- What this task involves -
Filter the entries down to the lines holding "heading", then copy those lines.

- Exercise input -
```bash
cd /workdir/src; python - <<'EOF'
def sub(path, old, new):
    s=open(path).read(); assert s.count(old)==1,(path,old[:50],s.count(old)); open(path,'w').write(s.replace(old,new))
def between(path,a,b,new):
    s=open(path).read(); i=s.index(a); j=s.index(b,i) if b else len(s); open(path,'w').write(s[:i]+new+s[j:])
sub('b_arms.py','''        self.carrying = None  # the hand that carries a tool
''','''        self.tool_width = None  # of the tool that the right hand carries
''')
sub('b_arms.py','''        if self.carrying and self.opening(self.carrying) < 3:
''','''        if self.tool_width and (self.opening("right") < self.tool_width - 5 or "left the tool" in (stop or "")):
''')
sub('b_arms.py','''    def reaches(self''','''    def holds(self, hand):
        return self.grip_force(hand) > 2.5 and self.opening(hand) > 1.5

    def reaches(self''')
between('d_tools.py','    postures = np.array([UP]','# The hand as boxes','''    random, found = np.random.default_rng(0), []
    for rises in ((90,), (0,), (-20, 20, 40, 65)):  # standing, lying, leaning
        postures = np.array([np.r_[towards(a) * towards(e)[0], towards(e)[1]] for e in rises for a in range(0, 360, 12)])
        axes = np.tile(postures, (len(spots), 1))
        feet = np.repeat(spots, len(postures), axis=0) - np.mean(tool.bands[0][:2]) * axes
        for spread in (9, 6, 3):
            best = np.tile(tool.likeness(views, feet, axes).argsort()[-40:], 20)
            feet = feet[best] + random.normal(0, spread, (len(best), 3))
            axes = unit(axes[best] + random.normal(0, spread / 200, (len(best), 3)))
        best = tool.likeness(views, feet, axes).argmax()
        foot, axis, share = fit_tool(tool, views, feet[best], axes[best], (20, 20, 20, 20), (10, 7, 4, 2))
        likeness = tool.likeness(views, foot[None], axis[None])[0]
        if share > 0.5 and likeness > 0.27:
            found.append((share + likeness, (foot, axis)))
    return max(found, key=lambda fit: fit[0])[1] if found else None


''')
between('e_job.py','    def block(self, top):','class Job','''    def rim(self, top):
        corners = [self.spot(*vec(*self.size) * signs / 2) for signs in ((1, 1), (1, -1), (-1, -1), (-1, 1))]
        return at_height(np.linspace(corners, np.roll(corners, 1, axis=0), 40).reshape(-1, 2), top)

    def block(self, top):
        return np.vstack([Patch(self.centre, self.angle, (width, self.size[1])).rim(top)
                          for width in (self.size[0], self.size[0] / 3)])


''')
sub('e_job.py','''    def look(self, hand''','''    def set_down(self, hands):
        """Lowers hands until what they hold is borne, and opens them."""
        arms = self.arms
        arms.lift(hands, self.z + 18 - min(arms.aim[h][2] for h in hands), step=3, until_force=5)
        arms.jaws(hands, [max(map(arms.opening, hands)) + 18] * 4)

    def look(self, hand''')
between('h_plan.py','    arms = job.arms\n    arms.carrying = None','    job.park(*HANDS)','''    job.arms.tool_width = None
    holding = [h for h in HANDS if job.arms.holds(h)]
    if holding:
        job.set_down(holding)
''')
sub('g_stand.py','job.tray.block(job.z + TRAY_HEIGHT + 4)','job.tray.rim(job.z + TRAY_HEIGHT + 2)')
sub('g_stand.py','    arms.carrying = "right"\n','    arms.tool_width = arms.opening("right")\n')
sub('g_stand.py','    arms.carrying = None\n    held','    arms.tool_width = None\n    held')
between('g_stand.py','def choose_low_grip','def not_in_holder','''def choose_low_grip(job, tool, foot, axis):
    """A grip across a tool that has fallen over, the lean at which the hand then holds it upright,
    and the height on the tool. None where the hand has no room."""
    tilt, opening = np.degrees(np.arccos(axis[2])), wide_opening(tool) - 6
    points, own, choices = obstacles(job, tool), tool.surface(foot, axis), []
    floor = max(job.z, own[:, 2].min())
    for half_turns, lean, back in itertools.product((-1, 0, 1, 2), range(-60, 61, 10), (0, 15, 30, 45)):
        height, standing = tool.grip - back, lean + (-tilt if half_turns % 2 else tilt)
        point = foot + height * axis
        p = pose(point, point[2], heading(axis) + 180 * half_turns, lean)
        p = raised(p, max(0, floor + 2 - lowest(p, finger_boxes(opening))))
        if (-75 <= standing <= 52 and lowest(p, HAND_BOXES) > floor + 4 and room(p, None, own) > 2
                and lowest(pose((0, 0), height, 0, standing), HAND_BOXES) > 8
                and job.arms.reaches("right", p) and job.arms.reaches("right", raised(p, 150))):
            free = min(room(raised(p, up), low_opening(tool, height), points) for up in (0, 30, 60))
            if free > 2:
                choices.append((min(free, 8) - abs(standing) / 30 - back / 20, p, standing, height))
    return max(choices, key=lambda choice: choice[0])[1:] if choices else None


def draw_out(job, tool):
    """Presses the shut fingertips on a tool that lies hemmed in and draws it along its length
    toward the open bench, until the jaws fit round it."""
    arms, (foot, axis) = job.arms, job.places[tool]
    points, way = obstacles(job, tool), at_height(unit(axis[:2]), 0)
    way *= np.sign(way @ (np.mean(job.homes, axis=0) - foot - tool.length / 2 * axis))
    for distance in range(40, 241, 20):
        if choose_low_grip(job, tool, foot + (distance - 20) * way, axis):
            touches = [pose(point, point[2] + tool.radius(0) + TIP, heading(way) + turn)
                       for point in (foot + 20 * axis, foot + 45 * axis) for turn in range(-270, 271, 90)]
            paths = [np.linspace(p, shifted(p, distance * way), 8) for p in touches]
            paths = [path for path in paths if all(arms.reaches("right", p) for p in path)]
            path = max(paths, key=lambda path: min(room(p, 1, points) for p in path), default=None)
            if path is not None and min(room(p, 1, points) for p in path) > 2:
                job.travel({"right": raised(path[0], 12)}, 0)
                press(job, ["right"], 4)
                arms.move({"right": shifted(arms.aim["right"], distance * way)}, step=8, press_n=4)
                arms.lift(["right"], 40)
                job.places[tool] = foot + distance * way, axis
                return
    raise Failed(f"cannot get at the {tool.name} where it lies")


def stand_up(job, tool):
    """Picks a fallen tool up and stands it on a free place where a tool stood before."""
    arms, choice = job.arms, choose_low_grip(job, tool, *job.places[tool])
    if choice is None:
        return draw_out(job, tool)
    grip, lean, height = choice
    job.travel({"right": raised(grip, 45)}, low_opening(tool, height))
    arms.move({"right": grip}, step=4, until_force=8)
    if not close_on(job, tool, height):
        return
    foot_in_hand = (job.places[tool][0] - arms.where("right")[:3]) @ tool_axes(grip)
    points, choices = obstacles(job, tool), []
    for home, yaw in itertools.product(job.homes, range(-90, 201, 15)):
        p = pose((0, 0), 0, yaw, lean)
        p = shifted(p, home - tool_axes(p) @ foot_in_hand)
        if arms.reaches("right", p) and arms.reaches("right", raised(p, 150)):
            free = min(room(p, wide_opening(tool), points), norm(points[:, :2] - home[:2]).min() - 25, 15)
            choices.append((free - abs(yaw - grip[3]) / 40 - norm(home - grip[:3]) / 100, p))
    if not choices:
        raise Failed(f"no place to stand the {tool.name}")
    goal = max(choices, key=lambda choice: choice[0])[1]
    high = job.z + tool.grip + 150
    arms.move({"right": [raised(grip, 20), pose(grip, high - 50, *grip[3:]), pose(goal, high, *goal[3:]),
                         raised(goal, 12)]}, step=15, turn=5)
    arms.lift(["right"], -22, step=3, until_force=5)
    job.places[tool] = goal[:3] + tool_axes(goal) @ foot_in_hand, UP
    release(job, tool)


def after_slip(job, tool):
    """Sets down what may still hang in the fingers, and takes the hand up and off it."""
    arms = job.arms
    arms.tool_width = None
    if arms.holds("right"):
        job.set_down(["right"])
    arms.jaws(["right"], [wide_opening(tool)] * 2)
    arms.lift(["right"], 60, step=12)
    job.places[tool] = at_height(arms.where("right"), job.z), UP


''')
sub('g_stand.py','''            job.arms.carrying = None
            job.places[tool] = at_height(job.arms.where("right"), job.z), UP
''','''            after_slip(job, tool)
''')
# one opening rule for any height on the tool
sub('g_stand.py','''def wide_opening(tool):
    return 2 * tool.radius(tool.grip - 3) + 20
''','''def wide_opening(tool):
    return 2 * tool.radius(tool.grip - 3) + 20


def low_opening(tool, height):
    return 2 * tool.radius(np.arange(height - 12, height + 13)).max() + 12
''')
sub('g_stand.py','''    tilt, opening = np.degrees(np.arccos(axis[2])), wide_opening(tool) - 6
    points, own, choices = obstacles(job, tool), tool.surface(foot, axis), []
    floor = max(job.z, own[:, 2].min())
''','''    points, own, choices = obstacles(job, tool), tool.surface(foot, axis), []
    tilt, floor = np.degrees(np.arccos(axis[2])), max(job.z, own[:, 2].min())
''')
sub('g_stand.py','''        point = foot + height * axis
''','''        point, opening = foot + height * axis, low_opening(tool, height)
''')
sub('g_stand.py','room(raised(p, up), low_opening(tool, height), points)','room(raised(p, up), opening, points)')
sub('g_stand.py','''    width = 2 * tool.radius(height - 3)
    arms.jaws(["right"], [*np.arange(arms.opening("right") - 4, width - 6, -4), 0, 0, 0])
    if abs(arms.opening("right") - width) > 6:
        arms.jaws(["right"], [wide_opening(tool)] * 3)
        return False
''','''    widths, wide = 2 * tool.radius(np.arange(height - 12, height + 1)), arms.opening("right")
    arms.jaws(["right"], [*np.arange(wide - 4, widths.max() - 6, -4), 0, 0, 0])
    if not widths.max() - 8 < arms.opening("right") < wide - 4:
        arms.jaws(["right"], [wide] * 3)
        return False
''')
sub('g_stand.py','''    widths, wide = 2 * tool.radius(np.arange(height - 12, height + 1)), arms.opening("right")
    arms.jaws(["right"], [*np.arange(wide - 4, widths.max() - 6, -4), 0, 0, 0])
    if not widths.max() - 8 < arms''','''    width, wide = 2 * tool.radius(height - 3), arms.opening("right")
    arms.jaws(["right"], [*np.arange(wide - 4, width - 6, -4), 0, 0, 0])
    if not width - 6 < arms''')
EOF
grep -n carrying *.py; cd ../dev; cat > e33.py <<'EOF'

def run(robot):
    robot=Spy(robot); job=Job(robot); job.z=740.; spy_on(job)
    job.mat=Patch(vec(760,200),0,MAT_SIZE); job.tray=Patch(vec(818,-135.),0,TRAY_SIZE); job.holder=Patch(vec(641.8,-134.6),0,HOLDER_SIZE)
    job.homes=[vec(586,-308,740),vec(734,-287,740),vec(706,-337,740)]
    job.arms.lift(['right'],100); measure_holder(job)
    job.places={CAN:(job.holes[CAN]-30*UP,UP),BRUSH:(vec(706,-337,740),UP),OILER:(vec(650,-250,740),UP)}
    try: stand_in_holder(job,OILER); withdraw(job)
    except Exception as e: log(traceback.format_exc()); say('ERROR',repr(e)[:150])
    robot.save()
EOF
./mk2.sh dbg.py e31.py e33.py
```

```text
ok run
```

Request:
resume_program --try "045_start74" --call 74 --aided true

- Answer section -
        p = pose(point, point[2], heading(axis) + 180 * half_turns, lean)
            touches = [pose(point, point[2] + tool.radius(0) + TIP, heading(way) + turn)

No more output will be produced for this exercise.